第八十七話 その時、俺は……
今日はやけにおめかしをした若い子……って俺もそんなに変わりないけど……が多いように思えた。
今、俺は買い出しの為に市場に来ている。いつも野菜を買っているお店のお婆ちゃんに聞いたら、今日は成人式が行われると教えてくれた。
この国では15歳で神職目録開示の儀を教会で受けそれぞれが進む道を決めていく。その後、18歳で成人を迎え大人の仲間入りをすると同時に、お酒が飲めたり結婚する事が出来たりと自由になることも増えるけど、納税義務も発生する。だけど、大人の仲間入りをすることは嬉しい事だ。
王都では年に一回。新成人だけが王城に招かれ、陛下直々に祝いの宴を催してもらえるらしい。それは陛下が国民の成長を喜び、更なる国の発展を願っての事だとか。
またこの宴で結婚相手を見つけ人も多いらしい。
なるほど。それなら相手の気を引こうと…… 王城に入るのだからおめかしをして気合を入れるのも無理はない。
だけど、おれも王都に来てから6年目になるが、今まで気が付かなかった……
でもしょうがないよね。教会でお世話になったり、職を転々としていたんだから周りに目を向ける余裕が無かったのだ。そう。そうなのだ。って、言い訳する必要も無いか……。
そう言えは、俺が成人した時はどうだったかな……?
俺は18になった日に家を出て王都に向かい、ここで暮らすようになったけど、村で成人の宴が行われていたかどうかも知らない。そう言えば兄さんたちが18になった年にウキウキしながら出かけたことが有ったな……もしかしてそれがそうだったのかも。
俺は18の誕生日を迎える半年前にこの家を出て王都で暮らしたいことを両親と兄たちに告げた。
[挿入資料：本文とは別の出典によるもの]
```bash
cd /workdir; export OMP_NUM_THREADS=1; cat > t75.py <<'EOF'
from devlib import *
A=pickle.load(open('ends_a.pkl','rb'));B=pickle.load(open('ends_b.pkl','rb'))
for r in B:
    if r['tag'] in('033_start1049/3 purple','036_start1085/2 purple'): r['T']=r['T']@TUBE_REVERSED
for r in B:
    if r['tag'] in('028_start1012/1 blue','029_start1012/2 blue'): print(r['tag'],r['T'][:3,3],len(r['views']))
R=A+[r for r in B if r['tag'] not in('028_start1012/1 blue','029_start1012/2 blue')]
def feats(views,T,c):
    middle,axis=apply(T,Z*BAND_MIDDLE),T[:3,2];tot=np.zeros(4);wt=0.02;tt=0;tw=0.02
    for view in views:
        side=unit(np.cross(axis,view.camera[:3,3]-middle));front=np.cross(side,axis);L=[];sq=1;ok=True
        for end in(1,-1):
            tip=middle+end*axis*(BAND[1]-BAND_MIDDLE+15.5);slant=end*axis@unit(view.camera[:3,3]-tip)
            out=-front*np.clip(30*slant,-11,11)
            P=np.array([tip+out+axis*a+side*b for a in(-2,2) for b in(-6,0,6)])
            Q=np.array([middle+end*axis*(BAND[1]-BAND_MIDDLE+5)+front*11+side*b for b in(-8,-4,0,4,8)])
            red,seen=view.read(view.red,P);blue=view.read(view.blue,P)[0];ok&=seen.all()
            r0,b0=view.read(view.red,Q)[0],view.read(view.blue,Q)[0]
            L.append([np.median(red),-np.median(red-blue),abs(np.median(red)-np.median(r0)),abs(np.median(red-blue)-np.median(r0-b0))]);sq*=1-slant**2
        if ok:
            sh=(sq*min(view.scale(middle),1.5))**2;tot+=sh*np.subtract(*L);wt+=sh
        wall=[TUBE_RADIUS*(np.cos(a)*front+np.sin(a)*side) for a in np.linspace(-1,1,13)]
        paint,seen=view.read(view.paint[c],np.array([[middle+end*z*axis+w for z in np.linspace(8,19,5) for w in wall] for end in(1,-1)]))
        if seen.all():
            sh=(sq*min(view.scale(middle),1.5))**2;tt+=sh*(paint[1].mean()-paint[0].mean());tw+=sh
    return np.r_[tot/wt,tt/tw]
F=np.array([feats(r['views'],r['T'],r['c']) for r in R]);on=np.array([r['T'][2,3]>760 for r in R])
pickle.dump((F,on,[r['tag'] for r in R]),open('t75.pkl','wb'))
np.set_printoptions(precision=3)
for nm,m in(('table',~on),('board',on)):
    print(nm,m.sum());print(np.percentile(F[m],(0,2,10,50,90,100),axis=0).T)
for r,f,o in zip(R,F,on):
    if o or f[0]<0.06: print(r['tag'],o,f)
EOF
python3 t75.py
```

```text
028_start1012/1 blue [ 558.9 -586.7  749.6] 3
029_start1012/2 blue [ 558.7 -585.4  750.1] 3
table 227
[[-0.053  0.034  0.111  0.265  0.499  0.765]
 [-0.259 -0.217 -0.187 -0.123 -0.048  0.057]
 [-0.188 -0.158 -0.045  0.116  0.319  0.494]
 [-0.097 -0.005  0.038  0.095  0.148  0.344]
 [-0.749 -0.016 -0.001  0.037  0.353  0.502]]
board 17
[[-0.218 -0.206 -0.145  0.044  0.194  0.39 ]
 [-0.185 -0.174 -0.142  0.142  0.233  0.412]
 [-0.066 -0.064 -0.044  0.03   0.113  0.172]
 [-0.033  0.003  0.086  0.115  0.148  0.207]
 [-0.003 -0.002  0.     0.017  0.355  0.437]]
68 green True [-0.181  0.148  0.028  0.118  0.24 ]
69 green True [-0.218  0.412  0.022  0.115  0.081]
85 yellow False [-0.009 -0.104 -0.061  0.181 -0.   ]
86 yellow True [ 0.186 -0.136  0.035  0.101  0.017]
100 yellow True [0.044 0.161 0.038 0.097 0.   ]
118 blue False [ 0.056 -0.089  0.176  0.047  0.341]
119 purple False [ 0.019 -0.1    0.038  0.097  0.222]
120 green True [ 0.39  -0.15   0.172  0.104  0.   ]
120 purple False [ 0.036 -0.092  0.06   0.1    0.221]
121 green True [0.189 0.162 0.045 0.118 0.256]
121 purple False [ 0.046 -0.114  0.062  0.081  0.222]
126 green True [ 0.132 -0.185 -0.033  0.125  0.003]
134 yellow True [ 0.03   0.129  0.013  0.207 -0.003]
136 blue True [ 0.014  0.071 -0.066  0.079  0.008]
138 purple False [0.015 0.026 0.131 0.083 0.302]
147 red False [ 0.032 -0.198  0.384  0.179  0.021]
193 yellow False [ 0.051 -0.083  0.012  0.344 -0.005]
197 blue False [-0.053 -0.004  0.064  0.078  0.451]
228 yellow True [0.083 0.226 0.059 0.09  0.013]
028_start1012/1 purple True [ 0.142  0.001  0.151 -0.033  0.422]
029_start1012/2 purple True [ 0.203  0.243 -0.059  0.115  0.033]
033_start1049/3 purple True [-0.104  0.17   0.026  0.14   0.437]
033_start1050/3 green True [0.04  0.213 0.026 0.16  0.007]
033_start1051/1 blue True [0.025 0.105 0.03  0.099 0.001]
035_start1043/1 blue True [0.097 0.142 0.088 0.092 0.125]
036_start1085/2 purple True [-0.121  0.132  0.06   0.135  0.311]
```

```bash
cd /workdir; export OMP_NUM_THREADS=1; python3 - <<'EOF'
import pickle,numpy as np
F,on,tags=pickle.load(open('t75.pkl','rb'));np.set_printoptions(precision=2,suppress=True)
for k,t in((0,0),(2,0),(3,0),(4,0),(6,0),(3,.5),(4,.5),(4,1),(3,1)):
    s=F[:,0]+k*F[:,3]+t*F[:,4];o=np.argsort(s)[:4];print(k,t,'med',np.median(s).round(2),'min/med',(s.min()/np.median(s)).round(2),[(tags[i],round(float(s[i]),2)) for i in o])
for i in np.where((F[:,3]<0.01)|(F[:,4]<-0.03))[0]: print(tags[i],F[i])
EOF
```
初めはこの村で結婚して新しく畑を開墾したらどうかと言われたが、適職が不明なチョコラに嫁いでも良いと思ってくれる娘はいない。言いにくい事だが、村の中で適職も不明で村の役に立つのかどうか分からん奴とは付き合うなと言われたことも有った。
だけど、神職目録開示の儀を受けていないというか、俺も忘れてたから人のせいにはしないけど反論する事が出来なかった。
親には言えなかったが、これ以上村には居たくなかったのだ。
それから何度も家族の説得を試みてやっと父さんが思いもよらぬ言葉を掛けてくれた。
「お前の人生はお前の物だ。今まで反対していたがチョコラの意志が固いのは良く分かった。それだけ固く決めたのなら王都へ行くのを許すそう」
「私は今でも反対よ。だって……寂しいわ」
「父さんが許したのなら俺たちは何も言わないよ」
「王都で頑張れよ」
俺はみんなにお礼を言って、それから準備をはじめ、待ちに待った18歳の誕生日。その日の朝、王都に向けた一歩を踏み出した。